Appellants' first set of contentions challenges the applicability of Sections 201, 206 and 209 of the LMRDA to the false vouchers and monthly statement. They assert four arguments: (1) The vouchers and monthly financial statement were not required to be retained under Sections 201 and 206; (2) the district court erred in removing the issue of whether the payments to Pellegrini and Halvonik were disbursements within the contemplation of Section 201(b); (3) the documents could not have been examined by the Government prior to the filing of the annual report because the Government's only interest in them was in checking the annual report; and (4) Section 209 is too vague to be a valid criminal statute.

All of these contentions are without merit.

The over-riding purpose of the reporting provisions of the LMRDA is to provide union members with "all the vital information necessary for them to take effective action in regulating affairs of their organization. . . ."3  The Senate Labor Committee declared:

A union treasury should not be managed as the private property of union officers, however well intentioned, but as a fund governed by fiduciary standards appropriate to this type of organization. The members who are the real owners of the money and property of the organization are entitled to a full accounting of all transactions involving their property.4 

With that information in hand, the members can prevent any questionable practices and if necessary call their leaders to account through the electoral process, which is also protected under the LMRDA. 29 U.S.C. § 481 et seq.

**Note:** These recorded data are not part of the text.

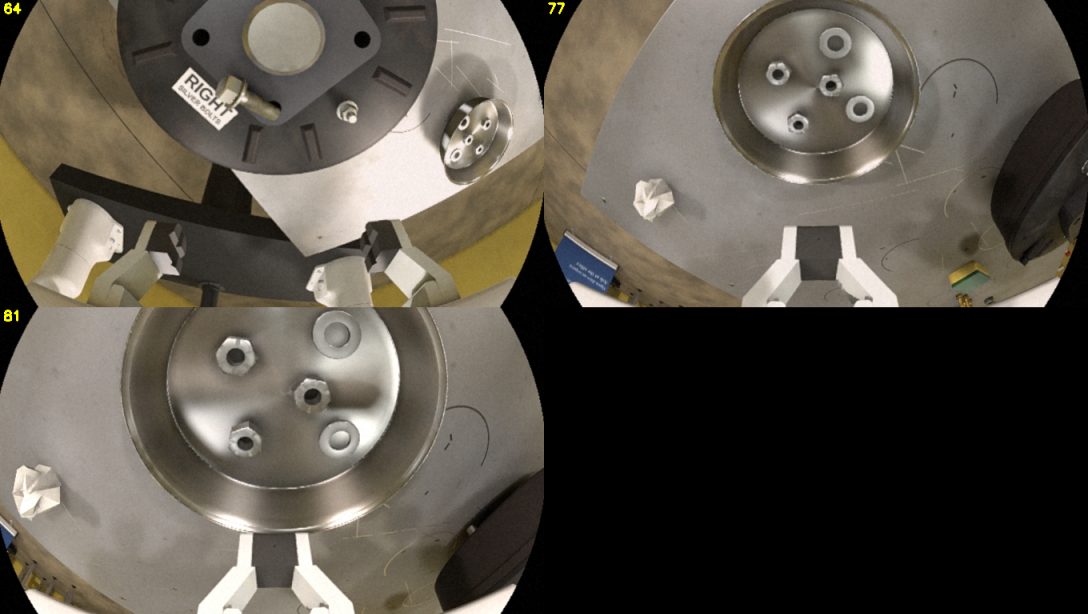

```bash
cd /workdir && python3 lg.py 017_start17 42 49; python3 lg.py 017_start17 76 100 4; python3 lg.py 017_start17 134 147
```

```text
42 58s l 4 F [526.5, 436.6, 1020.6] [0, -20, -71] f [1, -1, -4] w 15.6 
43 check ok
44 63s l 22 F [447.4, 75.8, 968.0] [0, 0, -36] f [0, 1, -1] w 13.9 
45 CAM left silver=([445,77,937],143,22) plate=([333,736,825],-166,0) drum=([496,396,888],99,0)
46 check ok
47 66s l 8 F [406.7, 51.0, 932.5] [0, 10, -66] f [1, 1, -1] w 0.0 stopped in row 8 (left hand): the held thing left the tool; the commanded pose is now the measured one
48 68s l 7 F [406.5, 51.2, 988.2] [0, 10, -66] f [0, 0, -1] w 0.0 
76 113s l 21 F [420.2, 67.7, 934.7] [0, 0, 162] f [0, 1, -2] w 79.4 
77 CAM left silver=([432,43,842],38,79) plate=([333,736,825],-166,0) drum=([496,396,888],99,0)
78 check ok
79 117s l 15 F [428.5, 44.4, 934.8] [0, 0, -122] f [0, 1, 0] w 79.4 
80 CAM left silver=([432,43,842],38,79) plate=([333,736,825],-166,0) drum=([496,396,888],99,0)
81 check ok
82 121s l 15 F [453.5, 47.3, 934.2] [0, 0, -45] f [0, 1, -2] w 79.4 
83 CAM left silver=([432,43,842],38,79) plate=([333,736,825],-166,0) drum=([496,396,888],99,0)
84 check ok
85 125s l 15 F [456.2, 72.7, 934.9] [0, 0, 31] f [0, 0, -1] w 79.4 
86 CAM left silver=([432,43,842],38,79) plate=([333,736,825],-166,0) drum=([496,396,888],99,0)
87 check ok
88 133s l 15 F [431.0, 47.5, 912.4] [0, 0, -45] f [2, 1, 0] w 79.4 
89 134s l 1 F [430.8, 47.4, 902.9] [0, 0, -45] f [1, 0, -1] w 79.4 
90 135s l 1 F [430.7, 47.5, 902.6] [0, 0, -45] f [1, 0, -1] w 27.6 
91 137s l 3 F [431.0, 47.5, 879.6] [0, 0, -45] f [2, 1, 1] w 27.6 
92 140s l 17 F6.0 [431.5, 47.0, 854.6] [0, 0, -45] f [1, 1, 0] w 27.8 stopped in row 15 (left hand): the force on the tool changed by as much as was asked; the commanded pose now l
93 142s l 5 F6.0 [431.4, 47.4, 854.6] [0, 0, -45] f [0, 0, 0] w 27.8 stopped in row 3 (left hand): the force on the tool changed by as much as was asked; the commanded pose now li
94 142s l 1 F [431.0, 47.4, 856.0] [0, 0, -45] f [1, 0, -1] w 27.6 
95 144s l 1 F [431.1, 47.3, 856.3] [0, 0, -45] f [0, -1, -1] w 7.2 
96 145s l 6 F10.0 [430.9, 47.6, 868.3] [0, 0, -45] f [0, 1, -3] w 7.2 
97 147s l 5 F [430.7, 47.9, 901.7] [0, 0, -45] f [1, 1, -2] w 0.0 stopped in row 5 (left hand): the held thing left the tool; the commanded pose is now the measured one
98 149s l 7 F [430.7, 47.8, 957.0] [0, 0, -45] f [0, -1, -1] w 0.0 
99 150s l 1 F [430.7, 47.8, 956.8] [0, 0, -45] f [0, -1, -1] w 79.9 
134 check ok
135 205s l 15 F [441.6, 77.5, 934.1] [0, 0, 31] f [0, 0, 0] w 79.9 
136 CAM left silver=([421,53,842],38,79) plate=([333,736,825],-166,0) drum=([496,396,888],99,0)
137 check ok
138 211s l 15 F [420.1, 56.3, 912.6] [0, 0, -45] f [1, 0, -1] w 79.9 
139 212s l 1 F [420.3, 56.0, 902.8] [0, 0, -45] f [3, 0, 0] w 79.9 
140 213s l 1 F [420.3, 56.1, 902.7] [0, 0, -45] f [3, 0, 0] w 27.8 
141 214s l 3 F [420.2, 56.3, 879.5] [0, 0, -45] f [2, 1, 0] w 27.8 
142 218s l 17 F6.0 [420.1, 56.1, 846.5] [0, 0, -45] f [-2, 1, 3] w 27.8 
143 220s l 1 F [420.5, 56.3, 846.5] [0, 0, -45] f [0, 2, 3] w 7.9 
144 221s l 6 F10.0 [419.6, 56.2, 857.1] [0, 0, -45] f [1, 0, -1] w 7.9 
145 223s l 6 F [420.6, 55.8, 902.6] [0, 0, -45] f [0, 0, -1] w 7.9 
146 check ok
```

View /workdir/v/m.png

Therefore, the primary purpose of the reporting provisions of the LMRDA is to insure disclosure of financial operations of the unions to their members. Section 201(b) requires the filing of an annual report with the Secretary of Labor, which is to provide information on receipts and disbursements of any kind including the purposes of each such transaction. Section 206 further requires:

Every person required to file any report under this subchapter shall maintain records on the matters required to be reported which will provide in sufficient detail the necessary basic information and data from which the documents filed with the Secretary may be verified, explained or clarified, and checked for accuracy and completeness, and shall include vouchers, worksheets, receipts, and applicable resolutions. . . .

Although no particular book-keeping system is mandated by these provisions, when they are read in light of the legislative purpose, it is clear that whatever system is adopted, it must be able to give anyone reviewing the records an accurate picture of all the financial operations the union has undertaken. United States v. McCarthy, 422 F.2d 160, 162-63 (2d Cir. 1970), appeal dismissed, 398 U.S. 946, 90 S. Ct. 1864, 26 L. Ed. 2d 286 (1970); United States v. Haggerty, 419 F.2d 1003, 1008 (7th Cir. 1969), cert. denied, 397 U.S. 1064, 90 S. Ct. 1502, 25 L. Ed. 2d 686 (1970); Rekant v. Rabinowitz, 194 F. Supp. 194 (E.D. Pa. 1961).

Further, if the union sees fit to institute some system which preliminarily tabulates those receipts and expenditures, for instance through a set of monthly financial statements, they, too, must be retained. Section 206 underscores Congress' intention to provide anyone auditing union books with a means to check the calculations used to arrive at the annual report. Records which "provide in sufficient detail the necessary basic information . . . from which the documents filed with the Secretary may be . . . checked for accuracy and completeness" logically include those documents which would show an auditor the preliminary summaries of calculations and accounting used to translate individual transactions into a final summary. Without the retention of such documents, a check for accuracy and completeness would become immeasurably more complex and the ability to obscure or hide improper dealings would undoubtedly increase.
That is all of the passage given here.